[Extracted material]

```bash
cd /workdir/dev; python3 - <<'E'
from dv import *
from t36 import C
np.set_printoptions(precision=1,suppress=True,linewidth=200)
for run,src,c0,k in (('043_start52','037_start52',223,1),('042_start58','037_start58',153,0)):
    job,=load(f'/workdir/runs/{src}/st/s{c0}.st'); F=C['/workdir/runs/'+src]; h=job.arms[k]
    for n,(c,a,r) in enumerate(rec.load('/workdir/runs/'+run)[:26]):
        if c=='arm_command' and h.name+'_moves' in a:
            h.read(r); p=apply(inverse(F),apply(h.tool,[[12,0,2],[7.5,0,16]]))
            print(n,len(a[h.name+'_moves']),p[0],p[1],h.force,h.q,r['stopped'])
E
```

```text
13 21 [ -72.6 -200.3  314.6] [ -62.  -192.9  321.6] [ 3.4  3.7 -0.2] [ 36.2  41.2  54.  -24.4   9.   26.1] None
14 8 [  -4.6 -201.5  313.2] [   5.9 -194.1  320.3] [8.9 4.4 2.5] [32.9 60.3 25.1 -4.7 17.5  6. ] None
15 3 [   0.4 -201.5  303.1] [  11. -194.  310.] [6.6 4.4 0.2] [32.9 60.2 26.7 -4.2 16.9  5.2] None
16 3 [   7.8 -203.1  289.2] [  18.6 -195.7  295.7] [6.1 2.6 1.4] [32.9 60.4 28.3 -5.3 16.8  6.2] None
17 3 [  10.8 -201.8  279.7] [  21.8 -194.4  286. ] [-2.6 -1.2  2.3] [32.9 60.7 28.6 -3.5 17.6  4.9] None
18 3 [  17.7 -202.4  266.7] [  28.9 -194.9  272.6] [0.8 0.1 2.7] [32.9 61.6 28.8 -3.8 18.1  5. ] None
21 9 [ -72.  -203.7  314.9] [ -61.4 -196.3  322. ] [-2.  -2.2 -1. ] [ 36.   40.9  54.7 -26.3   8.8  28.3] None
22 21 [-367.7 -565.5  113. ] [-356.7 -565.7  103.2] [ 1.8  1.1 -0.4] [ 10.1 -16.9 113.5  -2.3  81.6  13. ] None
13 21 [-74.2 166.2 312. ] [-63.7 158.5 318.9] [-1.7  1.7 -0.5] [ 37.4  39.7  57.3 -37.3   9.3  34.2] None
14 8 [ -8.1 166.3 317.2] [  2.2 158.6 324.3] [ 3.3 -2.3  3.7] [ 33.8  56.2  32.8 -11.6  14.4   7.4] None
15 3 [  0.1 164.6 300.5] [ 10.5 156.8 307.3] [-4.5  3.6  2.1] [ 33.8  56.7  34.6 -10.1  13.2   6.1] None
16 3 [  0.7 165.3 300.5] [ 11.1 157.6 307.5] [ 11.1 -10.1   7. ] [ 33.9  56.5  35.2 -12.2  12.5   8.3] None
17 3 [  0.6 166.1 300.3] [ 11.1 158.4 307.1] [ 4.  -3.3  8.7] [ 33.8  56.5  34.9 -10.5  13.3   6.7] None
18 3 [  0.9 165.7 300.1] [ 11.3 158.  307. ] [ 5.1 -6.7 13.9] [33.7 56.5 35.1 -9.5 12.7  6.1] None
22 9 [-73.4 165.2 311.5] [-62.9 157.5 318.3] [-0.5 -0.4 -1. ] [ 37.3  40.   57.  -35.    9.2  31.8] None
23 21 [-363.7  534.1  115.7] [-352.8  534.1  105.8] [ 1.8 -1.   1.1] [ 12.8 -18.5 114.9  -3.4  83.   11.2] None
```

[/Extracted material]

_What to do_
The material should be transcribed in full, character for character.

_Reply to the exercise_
```bash
cd /workdir/dev; python3 - <<'E'
from dv import *
from t36 import C
np.set_printoptions(precision=1,suppress=True,linewidth=200)
for run,src,c0,k in (('043_start52','037_start52',223,1),('042_start58','037_start58',153,0)):
    job,=load(f'/workdir/runs/{src}/st/s{c0}.st'); F=C['/workdir/runs/'+src]; h=job.arms[k]
    for n,(c,a,r) in enumerate(rec.load('/workdir/runs/'+run)[:26]):
        if c=='arm_command' and h.name+'_moves' in a:
            h.read(r); p=apply(inverse(F),apply(h.tool,[[12,0,2],[7.5,0,16]]))
            print(n,len(a[h.name+'_moves']),p[0],p[1],h.force,h.q,r['stopped'])
E
```

```text
13 21 [ -72.6 -200.3  314.6] [ -62.  -192.9  321.6] [ 3.4  3.7 -0.2] [ 36.2  41.2  54.  -24.4   9.   26.1] None
14 8 [  -4.6 -201.5  313.2] [   5.9 -194.1  320.3] [8.9 4.4 2.5] [32.9 60.3 25.1 -4.7 17.5  6. ] None
15 3 [   0.4 -201.5  303.1] [  11. -194.  310.] [6.6 4.4 0.2] [32.9 60.2 26.7 -4.2 16.9  5.2] None
16 3 [   7.8 -203.1  289.2] [  18.6 -195.7  295.7] [6.1 2.6 1.4] [32.9 60.4 28.3 -5.3 16.8  6.2] None
17 3 [  10.8 -201.8  279.7] [  21.8 -194.4  286. ] [-2.6 -1.2  2.3] [32.9 60.7 28.6 -3.5 17.6  4.9] None
18 3 [  17.7 -202.4  266.7] [  28.9 -194.9  272.6] [0.8 0.1 2.7] [32.9 61.6 28.8 -3.8 18.1  5. ] None
21 9 [ -72.  -203.7  314.9] [ -61.4 -196.3  322. ] [-2.  -2.2 -1. ] [ 36.   40.9  54.7 -26.3   8.8  28.3] None
22 21 [-367.7 -565.5  113. ] [-356.7 -565.7  103.2] [ 1.8  1.1 -0.4] [ 10.1 -16.9 113.5  -2.3  81.6  13. ] None
13 21 [-74.2 166.2 312. ] [-63.7 158.5 318.9] [-1.7  1.7 -0.5] [ 37.4  39.7  57.3 -37.3   9.3  34.2] None
14 8 [ -8.1 166.3 317.2] [  2.2 158.6 324.3] [ 3.3 -2.3  3.7] [ 33.8  56.2  32.8 -11.6  14.4   7.4] None
15 3 [  0.1 164.6 300.5] [ 10.5 156.8 307.3] [-4.5  3.6  2.1] [ 33.8  56.7  34.6 -10.1  13.2   6.1] None
16 3 [  0.7 165.3 300.5] [ 11.1 157.6 307.5] [ 11.1 -10.1   7. ] [ 33.9  56.5  35.2 -12.2  12.5   8.3] None
17 3 [  0.6 166.1 300.3] [ 11.1 158.4 307.1] [ 4.  -3.3  8.7] [ 33.8  56.5  34.9 -10.5  13.3   6.7] None
18 3 [  0.9 165.7 300.1] [ 11.3 158.  307. ] [ 5.1 -6.7 13.9] [33.7 56.5 35.1 -9.5 12.7  6.1] None
22 9 [-73.4 165.2 311.5] [-62.9 157.5 318.3] [-0.5 -0.4 -1. ] [ 37.3  40.   57.  -35.    9.2  31.8] None
23 21 [-363.7  534.1  115.7] [-352.8  534.1  105.8] [ 1.8 -1.   1.1] [ 12.8 -18.5 114.9  -3.4  83.   11.2] None
```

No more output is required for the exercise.